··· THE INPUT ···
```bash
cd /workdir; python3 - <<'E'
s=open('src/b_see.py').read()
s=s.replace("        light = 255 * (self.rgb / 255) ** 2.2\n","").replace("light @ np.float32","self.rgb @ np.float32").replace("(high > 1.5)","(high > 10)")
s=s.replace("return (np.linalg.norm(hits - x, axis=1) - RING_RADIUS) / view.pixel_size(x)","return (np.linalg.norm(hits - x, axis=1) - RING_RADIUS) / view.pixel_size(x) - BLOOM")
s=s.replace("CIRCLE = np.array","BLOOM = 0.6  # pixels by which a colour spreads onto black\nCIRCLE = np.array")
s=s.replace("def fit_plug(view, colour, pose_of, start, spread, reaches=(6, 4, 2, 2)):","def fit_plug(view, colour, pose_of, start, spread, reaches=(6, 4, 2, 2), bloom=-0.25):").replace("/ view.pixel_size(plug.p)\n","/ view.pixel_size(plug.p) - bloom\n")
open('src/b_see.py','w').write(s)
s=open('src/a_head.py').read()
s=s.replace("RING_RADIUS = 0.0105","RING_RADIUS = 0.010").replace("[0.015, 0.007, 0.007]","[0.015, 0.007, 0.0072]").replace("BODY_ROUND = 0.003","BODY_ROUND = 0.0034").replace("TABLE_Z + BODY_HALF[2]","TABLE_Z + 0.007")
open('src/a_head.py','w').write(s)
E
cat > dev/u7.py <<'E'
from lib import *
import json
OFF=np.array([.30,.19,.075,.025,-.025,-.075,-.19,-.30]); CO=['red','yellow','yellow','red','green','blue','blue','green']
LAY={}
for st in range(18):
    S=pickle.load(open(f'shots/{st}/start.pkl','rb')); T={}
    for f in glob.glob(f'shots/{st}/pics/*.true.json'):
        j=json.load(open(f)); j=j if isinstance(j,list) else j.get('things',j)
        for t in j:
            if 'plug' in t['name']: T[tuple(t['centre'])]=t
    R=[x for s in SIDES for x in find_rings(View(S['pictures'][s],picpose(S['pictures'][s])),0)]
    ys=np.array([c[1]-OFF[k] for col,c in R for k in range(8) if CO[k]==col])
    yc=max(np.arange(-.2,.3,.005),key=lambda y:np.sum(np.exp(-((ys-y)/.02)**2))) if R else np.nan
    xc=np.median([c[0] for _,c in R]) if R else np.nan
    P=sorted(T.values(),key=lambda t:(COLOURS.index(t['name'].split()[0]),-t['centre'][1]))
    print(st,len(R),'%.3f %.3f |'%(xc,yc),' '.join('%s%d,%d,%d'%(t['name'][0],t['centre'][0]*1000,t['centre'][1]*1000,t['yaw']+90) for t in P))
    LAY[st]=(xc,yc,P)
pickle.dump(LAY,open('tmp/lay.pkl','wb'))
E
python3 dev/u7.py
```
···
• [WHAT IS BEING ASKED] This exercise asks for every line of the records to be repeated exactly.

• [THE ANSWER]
```bash
cd /workdir; python3 - <<'E'
s=open('src/b_see.py').read()
s=s.replace("        light = 255 * (self.rgb / 255) ** 2.2\n","").replace("light @ np.float32","self.rgb @ np.float32").replace("(high > 1.5)","(high > 10)")
s=s.replace("return (np.linalg.norm(hits - x, axis=1) - RING_RADIUS) / view.pixel_size(x)","return (np.linalg.norm(hits - x, axis=1) - RING_RADIUS) / view.pixel_size(x) - BLOOM")
s=s.replace("CIRCLE = np.array","BLOOM = 0.6  # pixels by which a colour spreads onto black\nCIRCLE = np.array")
s=s.replace("def fit_plug(view, colour, pose_of, start, spread, reaches=(6, 4, 2, 2)):","def fit_plug(view, colour, pose_of, start, spread, reaches=(6, 4, 2, 2), bloom=-0.25):").replace("/ view.pixel_size(plug.p)\n","/ view.pixel_size(plug.p) - bloom\n")
open('src/b_see.py','w').write(s)
s=open('src/a_head.py').read()
s=s.replace("RING_RADIUS = 0.0105","RING_RADIUS = 0.010").replace("[0.015, 0.007, 0.007]","[0.015, 0.007, 0.0072]").replace("BODY_ROUND = 0.003","BODY_ROUND = 0.0034").replace("TABLE_Z + BODY_HALF[2]","TABLE_Z + 0.007")
open('src/a_head.py','w').write(s)
E
cat > dev/u7.py <<'E'
from lib import *
import json
OFF=np.array([.30,.19,.075,.025,-.025,-.075,-.19,-.30]); CO=['red','yellow','yellow','red','green','blue','blue','green']
LAY={}
for st in range(18):
    S=pickle.load(open(f'shots/{st}/start.pkl','rb')); T={}
    for f in glob.glob(f'shots/{st}/pics/*.true.json'):
        j=json.load(open(f)); j=j if isinstance(j,list) else j.get('things',j)
        for t in j:
            if 'plug' in t['name']: T[tuple(t['centre'])]=t
    R=[x for s in SIDES for x in find_rings(View(S['pictures'][s],picpose(S['pictures'][s])),0)]
    ys=np.array([c[1]-OFF[k] for col,c in R for k in range(8) if CO[k]==col])
    yc=max(np.arange(-.2,.3,.005),key=lambda y:np.sum(np.exp(-((ys-y)/.02)**2))) if R else np.nan
    xc=np.median([c[0] for _,c in R]) if R else np.nan
    P=sorted(T.values(),key=lambda t:(COLOURS.index(t['name'].split()[0]),-t['centre'][1]))
    print(st,len(R),'%.3f %.3f |'%(xc,yc),' '.join('%s%d,%d,%d'%(t['name'][0],t['centre'][0]*1000,t['centre'][1]*1000,t['yaw']+90) for t in P))
    LAY[st]=(xc,yc,P)
pickle.dump(LAY,open('tmp/lay.pkl','wb'))
E
python3 dev/u7.py
```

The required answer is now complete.